Она и осталась. Я сразу же понял, что такая кандидатка в жены женою моею не будет. Не было счастья, да несчастье помогло. Остальное вам известно. Тумбочку я разбил случайно ногой, потому что руки у меня были связаны, и я не буйствовал вовсе, а возмущался системой трудовых вахт.
Если в конституции записано, что мы имеем право на труд, то это не значит, что труд, когда захочет, имеет право на нас. Вы наведите ревизию на комбинате и увидите, сколько раз в году дирекция и партком заставляют работать ткачих сверхурочно под соусом разных дней рожденья, присоединений Прибалтики и Украины, годовщин каких угодно, начиная со столетия Максима Горького и кончая юбилеем выпуска первого советского метра ситца свободными от рабства капитала ткачихами. А приплытие «Ленина» на Северный полюс – вообще смешно.
Прошу суд назначить экспертизу моему здоровью, так как потерял большую его часть от рукоприкладства следователя Харборова, и психика моя нарушена обвинениями в антисоветских настроениях. Прошу не подвергать ответственности инвалида войны Царапова за якобы спекуляцию жилплощадью в корыстных целях, используя временные трудности государства в жилищном строительстве.
Руководить надо лучше и на других принципах, чем горлопанство с трудовыми вахтами, и не пускать денежки наши кровные на ветер черт знает где. И не борьбой за мир надо заморочивать нам головы на митингах, и в войну хватит играть нашим генералам и политикам, как в детстве. Не маленькие уже.

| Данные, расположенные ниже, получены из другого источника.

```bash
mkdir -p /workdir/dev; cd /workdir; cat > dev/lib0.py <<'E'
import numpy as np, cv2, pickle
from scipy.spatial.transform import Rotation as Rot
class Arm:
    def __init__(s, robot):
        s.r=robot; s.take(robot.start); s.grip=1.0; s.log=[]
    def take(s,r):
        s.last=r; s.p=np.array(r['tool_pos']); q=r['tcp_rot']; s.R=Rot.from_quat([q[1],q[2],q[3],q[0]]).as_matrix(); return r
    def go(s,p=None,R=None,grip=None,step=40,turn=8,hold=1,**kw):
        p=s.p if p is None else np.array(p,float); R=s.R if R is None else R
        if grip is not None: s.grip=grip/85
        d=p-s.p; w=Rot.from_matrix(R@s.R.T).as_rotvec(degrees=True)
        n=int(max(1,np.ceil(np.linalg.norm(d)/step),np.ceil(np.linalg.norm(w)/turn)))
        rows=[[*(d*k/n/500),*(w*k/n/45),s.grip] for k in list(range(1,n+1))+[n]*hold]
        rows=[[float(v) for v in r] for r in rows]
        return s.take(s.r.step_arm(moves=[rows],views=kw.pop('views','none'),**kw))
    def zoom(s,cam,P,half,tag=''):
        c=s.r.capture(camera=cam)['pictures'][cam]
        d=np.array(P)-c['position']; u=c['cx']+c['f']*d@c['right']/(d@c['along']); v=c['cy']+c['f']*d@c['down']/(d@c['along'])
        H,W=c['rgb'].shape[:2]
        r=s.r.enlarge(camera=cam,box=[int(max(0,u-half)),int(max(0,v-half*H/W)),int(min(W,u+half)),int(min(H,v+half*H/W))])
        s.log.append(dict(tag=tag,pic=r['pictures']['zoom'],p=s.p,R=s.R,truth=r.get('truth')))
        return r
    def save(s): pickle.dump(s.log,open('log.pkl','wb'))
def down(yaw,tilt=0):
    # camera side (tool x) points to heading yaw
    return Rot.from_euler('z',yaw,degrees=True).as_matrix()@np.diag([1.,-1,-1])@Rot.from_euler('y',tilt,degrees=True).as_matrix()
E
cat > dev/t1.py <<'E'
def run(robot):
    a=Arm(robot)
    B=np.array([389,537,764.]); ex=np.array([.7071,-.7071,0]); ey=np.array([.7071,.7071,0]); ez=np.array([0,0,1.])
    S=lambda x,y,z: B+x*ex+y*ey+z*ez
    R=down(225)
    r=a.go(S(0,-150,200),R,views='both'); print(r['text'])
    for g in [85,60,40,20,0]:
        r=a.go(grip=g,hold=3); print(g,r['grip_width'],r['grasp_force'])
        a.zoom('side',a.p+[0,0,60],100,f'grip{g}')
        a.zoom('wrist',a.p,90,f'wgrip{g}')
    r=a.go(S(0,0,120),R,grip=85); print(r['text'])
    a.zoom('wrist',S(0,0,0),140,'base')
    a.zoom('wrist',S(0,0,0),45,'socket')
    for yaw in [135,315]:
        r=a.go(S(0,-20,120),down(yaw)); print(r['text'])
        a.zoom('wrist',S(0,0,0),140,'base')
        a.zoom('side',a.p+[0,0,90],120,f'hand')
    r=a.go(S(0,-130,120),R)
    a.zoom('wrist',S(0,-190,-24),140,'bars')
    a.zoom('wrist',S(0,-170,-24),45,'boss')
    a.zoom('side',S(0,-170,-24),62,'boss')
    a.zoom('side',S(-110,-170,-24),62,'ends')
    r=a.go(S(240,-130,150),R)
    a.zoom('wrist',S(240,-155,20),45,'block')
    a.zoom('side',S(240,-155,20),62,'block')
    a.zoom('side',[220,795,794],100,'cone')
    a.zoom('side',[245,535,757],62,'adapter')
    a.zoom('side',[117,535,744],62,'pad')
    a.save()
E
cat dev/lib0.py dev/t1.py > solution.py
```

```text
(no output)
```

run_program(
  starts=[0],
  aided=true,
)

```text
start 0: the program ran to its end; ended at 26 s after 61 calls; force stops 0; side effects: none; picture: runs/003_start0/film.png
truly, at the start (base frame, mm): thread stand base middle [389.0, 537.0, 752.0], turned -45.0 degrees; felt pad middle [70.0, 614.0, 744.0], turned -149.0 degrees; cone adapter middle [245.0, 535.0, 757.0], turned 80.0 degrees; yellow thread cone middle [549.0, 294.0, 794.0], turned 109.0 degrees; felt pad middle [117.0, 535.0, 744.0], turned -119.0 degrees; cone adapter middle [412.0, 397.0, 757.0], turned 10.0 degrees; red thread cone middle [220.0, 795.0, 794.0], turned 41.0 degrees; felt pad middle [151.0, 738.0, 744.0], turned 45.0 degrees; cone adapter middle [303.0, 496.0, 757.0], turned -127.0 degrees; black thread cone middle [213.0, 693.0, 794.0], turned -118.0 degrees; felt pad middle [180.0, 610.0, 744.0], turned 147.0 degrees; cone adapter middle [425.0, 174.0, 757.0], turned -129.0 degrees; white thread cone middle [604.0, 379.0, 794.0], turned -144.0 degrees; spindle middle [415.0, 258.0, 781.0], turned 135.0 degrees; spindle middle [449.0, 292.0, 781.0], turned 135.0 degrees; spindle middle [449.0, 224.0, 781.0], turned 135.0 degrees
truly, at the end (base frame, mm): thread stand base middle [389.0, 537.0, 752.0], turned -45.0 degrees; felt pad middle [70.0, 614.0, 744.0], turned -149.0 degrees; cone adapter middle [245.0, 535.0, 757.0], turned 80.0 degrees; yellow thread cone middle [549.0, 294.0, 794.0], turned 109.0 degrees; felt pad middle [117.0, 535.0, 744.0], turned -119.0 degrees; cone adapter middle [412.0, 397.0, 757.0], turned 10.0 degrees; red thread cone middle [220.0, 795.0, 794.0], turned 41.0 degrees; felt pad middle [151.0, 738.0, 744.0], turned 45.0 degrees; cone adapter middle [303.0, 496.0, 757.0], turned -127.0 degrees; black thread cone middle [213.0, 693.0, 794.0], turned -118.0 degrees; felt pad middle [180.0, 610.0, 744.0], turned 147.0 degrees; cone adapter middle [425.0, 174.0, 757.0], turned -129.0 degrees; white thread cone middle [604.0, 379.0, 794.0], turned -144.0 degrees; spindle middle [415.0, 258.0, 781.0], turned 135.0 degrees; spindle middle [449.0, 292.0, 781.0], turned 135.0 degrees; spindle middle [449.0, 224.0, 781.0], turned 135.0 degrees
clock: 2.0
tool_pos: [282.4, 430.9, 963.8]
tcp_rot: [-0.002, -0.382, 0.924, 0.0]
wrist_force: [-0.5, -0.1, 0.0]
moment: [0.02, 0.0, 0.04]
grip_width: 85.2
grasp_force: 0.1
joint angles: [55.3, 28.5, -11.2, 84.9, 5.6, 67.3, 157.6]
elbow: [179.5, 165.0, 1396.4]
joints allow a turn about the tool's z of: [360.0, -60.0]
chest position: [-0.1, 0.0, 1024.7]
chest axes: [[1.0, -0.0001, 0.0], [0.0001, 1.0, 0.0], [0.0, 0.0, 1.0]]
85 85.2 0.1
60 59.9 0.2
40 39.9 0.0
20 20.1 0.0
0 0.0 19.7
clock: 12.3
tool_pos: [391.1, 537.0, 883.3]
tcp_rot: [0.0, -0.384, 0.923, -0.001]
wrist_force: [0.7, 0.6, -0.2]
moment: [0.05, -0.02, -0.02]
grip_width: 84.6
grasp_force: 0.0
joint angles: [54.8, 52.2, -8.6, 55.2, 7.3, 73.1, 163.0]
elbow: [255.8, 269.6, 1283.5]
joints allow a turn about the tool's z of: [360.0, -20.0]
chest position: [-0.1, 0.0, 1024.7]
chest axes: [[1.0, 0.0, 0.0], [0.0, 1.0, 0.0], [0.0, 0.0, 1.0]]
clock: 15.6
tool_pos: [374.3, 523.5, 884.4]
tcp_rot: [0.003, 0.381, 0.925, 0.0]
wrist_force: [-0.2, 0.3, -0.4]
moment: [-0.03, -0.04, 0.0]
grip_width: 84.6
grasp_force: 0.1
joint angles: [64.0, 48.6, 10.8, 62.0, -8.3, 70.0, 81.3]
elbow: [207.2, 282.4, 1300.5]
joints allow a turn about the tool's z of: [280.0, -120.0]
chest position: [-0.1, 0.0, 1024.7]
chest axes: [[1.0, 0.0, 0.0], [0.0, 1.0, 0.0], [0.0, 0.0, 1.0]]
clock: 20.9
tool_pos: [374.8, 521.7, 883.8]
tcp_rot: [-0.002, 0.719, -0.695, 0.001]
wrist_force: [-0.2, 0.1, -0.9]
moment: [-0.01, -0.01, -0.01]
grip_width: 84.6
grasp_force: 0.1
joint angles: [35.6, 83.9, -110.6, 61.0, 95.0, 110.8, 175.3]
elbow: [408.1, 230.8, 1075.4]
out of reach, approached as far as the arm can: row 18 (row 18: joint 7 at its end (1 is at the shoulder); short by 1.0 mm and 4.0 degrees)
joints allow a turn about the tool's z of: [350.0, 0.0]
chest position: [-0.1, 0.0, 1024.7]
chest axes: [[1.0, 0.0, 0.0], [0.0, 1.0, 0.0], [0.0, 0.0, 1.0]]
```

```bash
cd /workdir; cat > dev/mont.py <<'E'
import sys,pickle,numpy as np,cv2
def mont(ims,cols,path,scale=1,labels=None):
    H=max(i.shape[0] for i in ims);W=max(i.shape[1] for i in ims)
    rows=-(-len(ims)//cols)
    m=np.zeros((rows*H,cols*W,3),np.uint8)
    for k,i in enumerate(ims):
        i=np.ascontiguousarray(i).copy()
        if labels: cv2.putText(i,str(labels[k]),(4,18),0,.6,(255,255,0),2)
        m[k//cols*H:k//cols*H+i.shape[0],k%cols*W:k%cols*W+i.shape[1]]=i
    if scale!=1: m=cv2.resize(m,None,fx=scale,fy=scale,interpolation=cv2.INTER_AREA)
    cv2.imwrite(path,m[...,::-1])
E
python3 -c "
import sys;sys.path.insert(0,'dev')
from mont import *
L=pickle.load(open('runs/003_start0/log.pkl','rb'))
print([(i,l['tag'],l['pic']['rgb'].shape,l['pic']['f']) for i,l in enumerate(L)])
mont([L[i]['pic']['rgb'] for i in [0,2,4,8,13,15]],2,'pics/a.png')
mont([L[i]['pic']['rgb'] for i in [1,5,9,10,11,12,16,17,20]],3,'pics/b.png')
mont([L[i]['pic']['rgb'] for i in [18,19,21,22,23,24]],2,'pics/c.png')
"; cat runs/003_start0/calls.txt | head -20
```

Еще раз повторяю, что я против трудовых вахт. Жизнь рабочего человека и так – сплошная трудовая вахта до самой пенсии, если, конечно, он раньше не выйдет в расход от подгонялок и плохой производительности труда.
Прилагаю через своего защитника, от которого толку как от козла молока, денежную претензию к парткому комбината в размере 36 рублей за оставленную в комнате Царапова начатую бутылку водки и не начатую бутылку шампанского, включая хризантему с гвоздикой в стакане и закуску, а также нереализованную жилплощадь за одну ночь…
За разбитую попытку начать брачную жизнь счета не предъявляю, так как на деньги эту травму перевести нельзя. Есть у нас кое-что подороже денег и трудовых вахт. У меня без вахт производительность труда годовая 110-125%. Справка об этом приложена к делу. Прошу коллектив цеха взять меня на поруки и обязуюсь начать работать в счет 1981 года. Славного года XXVI съезда нашей партии, который станет, как правильно заметил прокурор, очередной исторической вехой в жизни нашего прогрессивного народа, уверенно шагающего в ногу с партией вперед к светлому будущему, за что прошу сделать мне снисхождение. В крайнем случае, желаю выходить из тюрьмы на исправительный труд в своем цеху, где от меня будет больше пользы, чем на склеивании коробок для конфет «Привет из космоса». Прошу также не набавлять лишний срок за откровенность рабочего человека, о чем меня предупреждал защитник…
Мы придем к победе коммунистического труда.